Schooling with holidays enables children not only to relax but refresh their minds. School holidays give children an opportunity to bond with their parents, guardians, relatives and the community. It also exposes them to experiences outside school that broaden their minds, sometimes finding the things they learn in school being played out in real life.
Holiday tuition ignores the broader aims of education. It alienates children from their families and friends, and from the rest of society. The most damaging aspect of holiday and weekend tuition—for day and boarding schools alike—is that it affects the nurturing of community responsibility and family loyalty in the psyches of learners.
The prescribed curriculum does not encompass the whole of life. It is a slice of a loaf of bread and not the whole bread. It is important that children get a chance to see the application of what they learn outside the classroom and the school.
When he called a press conference to ban holiday tuition in 2012, then Education minister Mutula Kilonzo said that learners should be accorded an opportunity to relax and learn important social skills through interactions outside school. This is important in coping with the world of work and the complexities of modern life when they come of age.
In her newly published book, Staying the Course, Dr Lydia Nzomo remembers her days at Kaaga Girls thus: “School activities on a weekday comprised of attending lessons, participating in games, clubs and evening preparations (preps), which ended at 9pm. We went to bed at 9.30pm and woke up at 6am. We slept an entire eight hours. Our official study days were from Monday to Friday. Weekends were for cleaning up the school and leisure.
“….I can confidently say that we lived a balanced life in school. This is contrary to the unfortunate situation that took root from the late ‘90s in our schools, where learners were made to study for unbelievably long hours during the weekdays, weekends, including school holidays, and being denied an opportunity to engage in extracurricular activities.”
What Dr Nzomo failed to document in her book is the consequences “the unfortunate situation that took root from the late ‘90s” has had on the growth and development of children.
Some of the bloodiest student indiscipline in secondary schools happened in the late ‘90s when “learners were made to study for unbelievably long hours during the weekdays, weekends, including school holidays”.
Time policies—school calendar, school hours and school holidays—do not only affect pupil learning and school success, they can also influence moral character, life aspirations, community responsibility and family loyalty, according to Benavot.
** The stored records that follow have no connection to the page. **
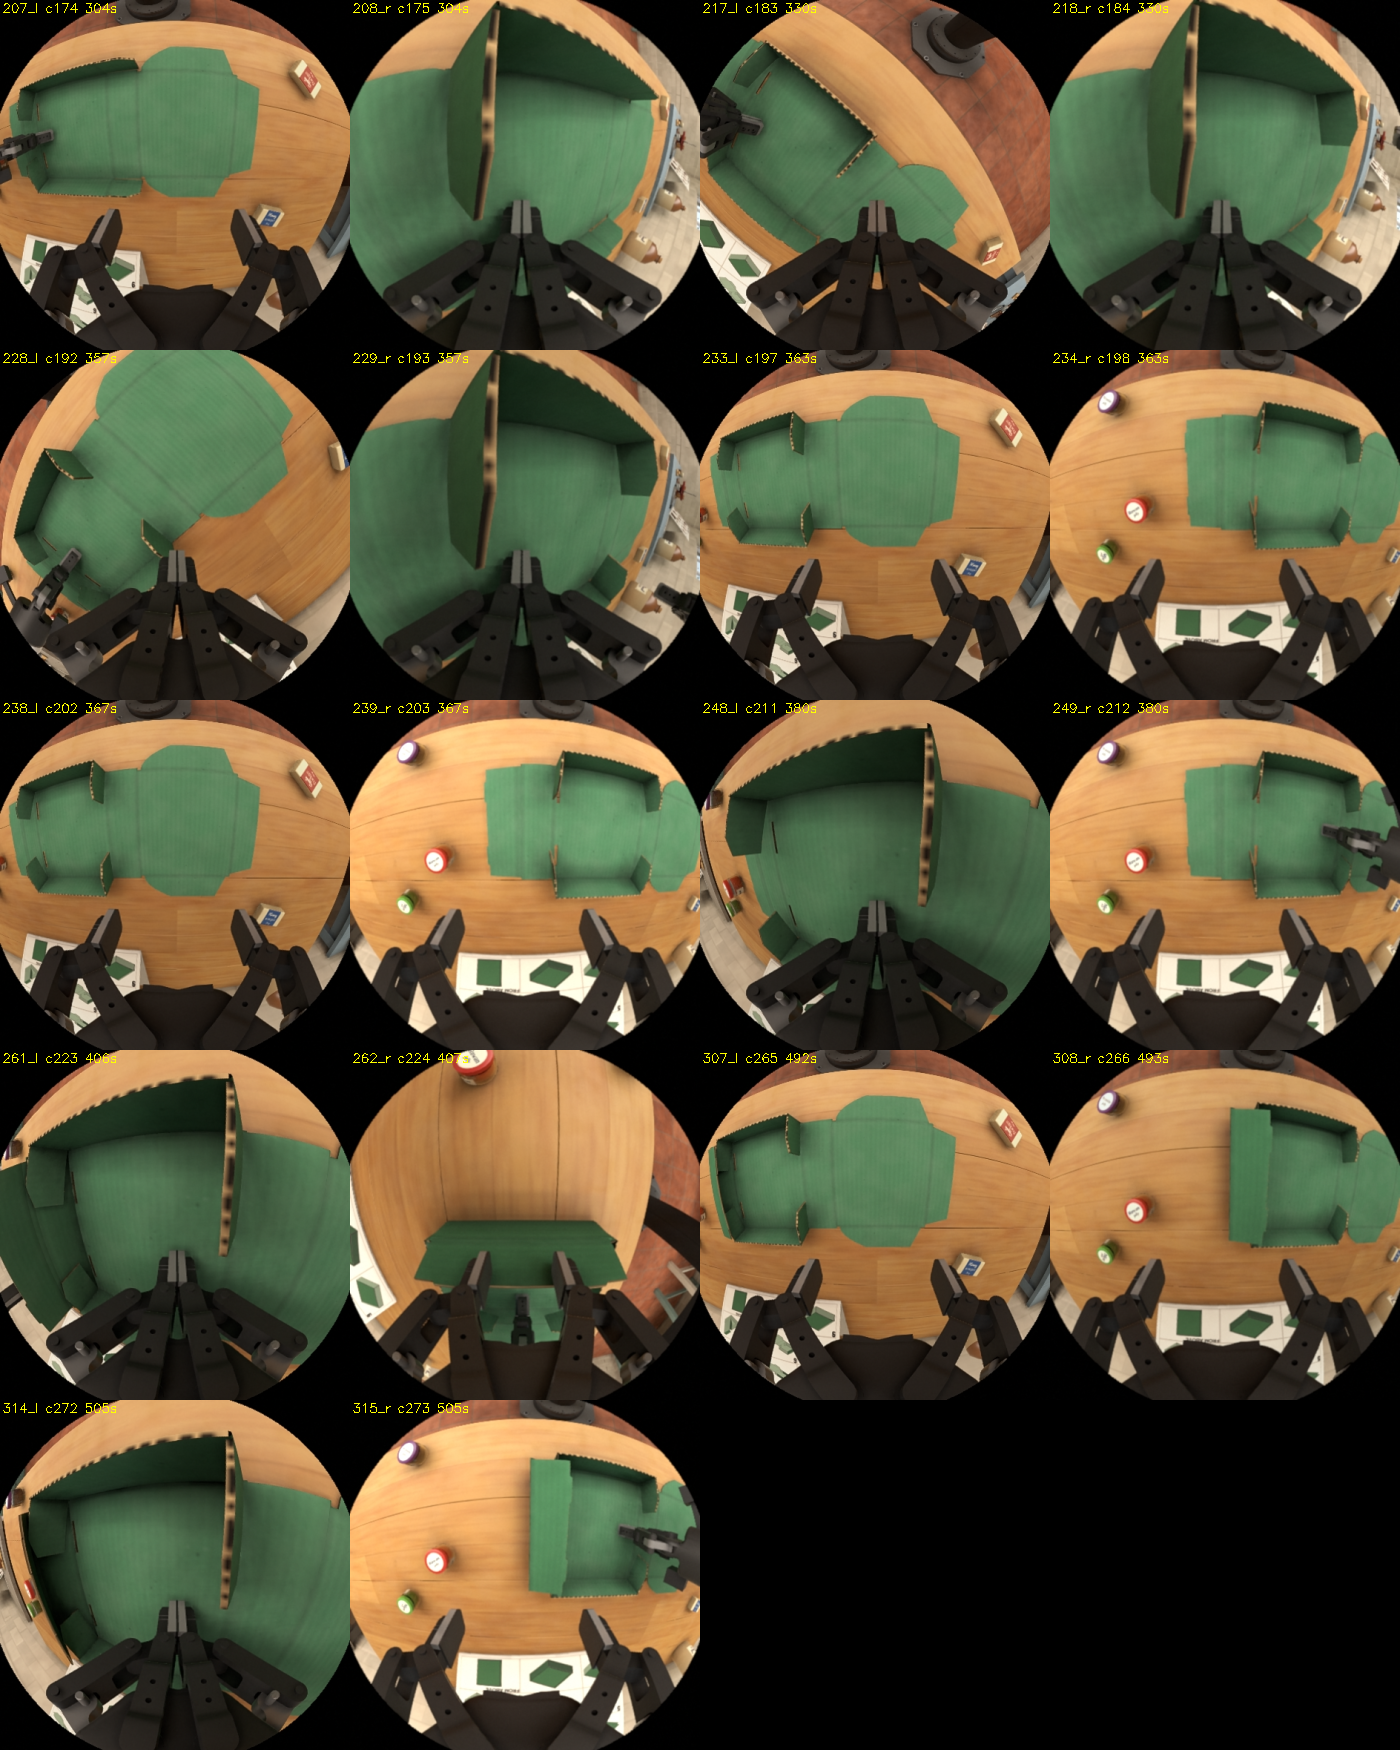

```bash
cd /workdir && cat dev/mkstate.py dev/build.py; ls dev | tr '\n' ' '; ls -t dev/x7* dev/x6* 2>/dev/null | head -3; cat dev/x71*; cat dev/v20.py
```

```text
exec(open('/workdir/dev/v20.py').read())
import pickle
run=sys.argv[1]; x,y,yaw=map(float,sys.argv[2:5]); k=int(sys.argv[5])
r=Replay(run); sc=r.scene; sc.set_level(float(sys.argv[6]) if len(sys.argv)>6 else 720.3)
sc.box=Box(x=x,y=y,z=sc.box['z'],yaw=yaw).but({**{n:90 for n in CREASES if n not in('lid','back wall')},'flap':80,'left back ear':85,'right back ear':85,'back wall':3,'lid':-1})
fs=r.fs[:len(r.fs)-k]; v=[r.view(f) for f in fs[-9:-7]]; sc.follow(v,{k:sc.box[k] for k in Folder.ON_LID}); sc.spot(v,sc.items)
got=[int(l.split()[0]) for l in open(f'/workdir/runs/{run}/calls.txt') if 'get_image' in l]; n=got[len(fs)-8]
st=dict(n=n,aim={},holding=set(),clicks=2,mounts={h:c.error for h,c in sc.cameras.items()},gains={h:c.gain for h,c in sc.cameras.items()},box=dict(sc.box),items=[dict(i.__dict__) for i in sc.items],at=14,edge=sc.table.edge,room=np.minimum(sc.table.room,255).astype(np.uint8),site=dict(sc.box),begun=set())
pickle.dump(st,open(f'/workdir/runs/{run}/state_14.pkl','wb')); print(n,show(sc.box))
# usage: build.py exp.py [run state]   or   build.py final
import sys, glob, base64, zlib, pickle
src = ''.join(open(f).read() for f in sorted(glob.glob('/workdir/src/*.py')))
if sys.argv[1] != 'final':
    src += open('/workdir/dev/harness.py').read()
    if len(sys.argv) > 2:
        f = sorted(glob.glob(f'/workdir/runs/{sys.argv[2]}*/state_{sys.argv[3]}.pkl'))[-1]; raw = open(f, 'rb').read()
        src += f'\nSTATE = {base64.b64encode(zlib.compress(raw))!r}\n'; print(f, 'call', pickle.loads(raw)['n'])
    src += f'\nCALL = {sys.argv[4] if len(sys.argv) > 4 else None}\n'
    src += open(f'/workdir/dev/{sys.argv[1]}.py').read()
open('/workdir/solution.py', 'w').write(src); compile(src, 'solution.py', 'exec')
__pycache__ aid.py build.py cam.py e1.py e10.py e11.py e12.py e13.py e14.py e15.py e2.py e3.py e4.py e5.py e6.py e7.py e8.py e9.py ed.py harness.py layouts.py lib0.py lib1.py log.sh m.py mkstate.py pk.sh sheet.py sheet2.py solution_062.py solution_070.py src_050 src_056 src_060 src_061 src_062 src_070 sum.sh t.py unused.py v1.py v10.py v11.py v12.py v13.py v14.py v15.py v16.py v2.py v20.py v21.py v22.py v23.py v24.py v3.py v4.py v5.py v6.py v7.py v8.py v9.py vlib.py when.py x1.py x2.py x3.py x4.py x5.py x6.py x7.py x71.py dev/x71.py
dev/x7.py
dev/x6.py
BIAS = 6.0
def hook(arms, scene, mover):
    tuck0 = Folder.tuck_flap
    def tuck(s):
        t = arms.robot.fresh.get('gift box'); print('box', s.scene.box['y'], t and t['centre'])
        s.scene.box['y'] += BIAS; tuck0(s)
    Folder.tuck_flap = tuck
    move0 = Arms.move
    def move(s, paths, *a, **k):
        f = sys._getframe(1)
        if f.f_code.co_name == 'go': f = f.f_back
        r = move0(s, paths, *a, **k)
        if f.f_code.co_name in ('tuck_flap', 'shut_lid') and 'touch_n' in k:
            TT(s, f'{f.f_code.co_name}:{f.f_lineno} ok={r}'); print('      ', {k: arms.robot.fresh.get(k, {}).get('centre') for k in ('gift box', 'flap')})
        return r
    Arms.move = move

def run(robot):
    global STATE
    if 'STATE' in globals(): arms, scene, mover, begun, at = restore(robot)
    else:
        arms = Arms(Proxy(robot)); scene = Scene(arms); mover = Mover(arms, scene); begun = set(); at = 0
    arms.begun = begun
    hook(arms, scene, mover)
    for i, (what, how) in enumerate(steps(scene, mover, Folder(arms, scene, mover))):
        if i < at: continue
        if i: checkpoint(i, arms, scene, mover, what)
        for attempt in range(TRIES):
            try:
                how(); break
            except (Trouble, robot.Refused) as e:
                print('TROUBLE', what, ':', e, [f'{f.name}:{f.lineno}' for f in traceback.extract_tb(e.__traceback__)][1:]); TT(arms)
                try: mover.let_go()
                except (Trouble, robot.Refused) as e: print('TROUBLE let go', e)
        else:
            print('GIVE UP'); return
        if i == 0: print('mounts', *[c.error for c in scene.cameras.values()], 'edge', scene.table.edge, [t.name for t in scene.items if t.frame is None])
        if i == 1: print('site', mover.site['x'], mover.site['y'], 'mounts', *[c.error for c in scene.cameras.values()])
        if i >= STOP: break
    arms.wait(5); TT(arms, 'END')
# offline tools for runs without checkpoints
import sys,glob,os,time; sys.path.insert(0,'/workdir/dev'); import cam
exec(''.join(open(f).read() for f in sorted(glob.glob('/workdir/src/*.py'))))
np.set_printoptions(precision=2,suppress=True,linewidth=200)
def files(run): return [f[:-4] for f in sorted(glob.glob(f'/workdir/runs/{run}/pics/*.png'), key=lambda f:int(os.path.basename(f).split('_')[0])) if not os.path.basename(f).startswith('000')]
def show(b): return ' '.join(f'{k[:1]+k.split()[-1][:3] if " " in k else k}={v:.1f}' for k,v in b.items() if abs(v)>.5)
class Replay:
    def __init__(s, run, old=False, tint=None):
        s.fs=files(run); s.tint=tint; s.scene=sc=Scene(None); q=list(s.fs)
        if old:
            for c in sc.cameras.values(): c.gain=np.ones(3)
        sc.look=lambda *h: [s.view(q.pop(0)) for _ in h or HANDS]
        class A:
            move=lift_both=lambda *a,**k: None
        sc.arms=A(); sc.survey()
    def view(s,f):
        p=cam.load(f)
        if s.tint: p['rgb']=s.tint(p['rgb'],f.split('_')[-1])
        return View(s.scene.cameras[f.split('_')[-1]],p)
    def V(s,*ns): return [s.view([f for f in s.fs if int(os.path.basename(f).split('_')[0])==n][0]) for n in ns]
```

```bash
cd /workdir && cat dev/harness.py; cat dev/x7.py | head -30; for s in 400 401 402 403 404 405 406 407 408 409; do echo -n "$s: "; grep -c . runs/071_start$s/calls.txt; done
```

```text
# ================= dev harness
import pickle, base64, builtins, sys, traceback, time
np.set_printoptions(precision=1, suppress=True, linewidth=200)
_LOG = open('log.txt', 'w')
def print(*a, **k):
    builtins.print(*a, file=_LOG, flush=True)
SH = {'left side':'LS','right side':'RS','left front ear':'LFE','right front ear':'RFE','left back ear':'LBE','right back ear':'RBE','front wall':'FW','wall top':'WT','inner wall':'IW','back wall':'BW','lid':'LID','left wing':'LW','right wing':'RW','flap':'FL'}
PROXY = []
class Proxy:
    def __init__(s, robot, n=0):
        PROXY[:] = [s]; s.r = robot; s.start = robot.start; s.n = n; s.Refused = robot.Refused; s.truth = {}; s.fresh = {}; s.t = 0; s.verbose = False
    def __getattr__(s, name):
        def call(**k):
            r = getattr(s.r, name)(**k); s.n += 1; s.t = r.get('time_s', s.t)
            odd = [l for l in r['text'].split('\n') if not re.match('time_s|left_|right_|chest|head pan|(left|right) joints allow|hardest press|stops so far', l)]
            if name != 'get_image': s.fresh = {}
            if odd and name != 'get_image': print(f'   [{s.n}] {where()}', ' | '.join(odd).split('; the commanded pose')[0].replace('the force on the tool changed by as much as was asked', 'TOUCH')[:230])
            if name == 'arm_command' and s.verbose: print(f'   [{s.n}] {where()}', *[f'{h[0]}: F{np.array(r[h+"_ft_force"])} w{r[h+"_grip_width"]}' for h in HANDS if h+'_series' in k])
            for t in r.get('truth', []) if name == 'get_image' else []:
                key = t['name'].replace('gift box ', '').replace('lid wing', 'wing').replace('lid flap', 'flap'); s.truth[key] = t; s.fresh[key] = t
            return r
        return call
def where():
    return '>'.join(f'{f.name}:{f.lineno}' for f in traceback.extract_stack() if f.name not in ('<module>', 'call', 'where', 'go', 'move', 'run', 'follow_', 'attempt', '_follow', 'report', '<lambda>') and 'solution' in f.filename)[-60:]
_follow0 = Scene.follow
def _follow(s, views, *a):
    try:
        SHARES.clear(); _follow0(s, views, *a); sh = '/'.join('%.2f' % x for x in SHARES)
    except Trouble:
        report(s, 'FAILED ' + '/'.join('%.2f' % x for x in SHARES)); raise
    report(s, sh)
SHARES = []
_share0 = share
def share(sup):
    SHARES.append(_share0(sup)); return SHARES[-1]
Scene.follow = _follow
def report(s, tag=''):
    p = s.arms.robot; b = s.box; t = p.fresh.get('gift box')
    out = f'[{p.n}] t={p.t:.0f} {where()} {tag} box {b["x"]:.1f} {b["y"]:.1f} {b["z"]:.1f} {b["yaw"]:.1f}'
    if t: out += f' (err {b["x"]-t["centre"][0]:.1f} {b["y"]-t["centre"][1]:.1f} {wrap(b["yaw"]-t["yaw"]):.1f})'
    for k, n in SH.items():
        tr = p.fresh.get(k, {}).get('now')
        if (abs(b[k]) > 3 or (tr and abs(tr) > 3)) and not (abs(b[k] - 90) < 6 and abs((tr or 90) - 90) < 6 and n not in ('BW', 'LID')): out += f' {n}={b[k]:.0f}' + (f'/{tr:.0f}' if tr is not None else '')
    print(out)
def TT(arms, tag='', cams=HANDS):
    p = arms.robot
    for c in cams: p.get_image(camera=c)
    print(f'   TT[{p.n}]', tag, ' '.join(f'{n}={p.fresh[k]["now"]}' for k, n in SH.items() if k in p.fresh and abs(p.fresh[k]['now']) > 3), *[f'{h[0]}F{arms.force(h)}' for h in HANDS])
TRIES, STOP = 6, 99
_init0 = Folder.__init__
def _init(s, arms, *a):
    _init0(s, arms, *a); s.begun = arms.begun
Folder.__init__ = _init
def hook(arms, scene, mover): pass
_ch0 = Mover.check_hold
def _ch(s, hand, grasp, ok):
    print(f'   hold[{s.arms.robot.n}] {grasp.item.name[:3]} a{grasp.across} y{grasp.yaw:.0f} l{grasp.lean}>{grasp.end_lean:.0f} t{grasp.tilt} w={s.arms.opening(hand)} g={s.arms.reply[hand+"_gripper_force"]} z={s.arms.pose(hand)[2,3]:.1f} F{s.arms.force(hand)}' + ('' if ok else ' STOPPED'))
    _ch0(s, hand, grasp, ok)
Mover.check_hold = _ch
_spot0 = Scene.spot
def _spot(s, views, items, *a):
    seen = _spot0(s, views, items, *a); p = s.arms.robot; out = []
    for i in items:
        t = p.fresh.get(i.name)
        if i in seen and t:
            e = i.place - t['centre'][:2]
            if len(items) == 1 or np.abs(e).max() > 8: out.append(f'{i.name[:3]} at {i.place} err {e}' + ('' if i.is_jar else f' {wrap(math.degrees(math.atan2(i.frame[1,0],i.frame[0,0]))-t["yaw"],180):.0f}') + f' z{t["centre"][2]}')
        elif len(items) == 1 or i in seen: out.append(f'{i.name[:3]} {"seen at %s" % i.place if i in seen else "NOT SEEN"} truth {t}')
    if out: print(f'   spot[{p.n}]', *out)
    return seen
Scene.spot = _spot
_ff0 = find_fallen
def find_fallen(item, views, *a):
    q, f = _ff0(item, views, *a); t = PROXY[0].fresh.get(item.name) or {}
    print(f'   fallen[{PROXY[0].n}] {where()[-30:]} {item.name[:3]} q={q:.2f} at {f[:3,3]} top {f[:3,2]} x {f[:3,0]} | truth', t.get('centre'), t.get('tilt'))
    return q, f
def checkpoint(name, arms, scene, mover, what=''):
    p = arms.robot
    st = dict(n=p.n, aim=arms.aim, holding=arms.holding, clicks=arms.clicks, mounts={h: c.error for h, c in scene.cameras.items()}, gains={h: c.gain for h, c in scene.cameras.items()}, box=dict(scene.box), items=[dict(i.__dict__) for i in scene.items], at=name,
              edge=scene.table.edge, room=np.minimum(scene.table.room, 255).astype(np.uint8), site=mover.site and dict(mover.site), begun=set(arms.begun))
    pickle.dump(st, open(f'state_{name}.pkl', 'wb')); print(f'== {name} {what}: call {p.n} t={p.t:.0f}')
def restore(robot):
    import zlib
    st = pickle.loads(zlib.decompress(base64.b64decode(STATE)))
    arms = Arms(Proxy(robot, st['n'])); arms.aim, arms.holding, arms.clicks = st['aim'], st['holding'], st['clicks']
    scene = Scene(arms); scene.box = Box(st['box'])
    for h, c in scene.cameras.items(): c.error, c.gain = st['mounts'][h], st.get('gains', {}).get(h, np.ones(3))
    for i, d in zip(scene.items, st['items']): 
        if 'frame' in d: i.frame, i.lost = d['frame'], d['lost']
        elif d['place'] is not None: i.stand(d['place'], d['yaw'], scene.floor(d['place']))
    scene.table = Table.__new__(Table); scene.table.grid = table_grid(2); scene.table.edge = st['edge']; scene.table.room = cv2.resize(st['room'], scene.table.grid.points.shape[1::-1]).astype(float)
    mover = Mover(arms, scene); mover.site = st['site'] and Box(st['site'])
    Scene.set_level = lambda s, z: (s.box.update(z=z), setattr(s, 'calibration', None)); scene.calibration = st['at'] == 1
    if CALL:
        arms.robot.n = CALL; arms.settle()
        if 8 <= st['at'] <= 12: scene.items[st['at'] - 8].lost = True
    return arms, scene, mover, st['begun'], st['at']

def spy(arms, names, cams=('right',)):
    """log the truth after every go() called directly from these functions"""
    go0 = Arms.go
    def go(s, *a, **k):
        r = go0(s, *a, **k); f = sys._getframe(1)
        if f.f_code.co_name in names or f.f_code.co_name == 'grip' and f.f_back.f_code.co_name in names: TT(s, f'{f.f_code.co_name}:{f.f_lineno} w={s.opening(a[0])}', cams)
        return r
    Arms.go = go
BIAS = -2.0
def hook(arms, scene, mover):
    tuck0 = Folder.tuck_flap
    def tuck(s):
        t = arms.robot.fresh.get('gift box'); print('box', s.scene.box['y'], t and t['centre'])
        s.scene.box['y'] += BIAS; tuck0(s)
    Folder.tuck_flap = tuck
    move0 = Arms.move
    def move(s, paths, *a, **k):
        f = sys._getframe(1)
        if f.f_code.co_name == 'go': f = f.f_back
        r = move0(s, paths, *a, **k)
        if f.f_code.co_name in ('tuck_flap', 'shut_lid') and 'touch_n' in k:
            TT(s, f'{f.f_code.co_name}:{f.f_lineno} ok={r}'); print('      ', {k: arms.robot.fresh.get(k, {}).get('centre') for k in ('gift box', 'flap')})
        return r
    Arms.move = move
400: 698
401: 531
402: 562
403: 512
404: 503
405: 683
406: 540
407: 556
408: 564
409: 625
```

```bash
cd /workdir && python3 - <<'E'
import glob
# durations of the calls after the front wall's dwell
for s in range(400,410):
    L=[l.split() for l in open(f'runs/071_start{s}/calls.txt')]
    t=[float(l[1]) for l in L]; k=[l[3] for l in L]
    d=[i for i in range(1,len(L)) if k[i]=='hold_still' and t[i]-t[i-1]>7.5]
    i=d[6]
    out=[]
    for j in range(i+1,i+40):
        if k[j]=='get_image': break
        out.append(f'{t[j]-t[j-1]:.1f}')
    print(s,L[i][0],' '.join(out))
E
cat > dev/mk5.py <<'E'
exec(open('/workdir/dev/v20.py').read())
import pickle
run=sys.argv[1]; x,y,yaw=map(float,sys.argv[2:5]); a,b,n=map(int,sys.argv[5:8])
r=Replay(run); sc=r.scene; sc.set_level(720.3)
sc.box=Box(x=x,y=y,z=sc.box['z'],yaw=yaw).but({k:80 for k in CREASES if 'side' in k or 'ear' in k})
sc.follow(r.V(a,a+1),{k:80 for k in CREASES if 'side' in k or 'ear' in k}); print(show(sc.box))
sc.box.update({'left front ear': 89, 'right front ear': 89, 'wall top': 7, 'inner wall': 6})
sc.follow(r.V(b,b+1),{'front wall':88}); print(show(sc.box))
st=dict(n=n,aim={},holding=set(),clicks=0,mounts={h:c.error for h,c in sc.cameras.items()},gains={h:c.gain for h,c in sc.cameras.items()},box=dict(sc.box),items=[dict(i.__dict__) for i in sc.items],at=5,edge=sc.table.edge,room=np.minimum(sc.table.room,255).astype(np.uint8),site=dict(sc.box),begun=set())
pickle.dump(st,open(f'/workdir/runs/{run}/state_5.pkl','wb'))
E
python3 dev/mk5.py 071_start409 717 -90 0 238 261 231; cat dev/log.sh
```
The Report on the Task Force on Student Discipline and Unrest in Secondary Schools, 2001, chaired by Naomy Wangai and the report of the Special Investigation Team on School Unrest in 2016, chaired by Claire Omollo, came in the wake of widespread unrest of students in secondary schools.
Both reports make references to congested school routines or programmes that leave little or no room for relaxation as it was in the early Nineties and back.
Schooling without giving children room to relax during schooldays and holidays the government provides has three effects on students: it alienates children from their families and society; it makes them hate not just schooling but learning altogether; and, worst of all, it creates psychopathic behaviour in the students.
Optimal learning does not depend on how long students sit in a classroom, but how well a school uses time on task—the total time available for teaching and learning.
Anything beyond the allocated time is wasteful use of time. Wasteful because it takes up the time that students are expected to educate themselves. By studying the curriculum content on their own, by discussing among themselves and by extensive reading of fictional and nonfictional works—to broaden their minds.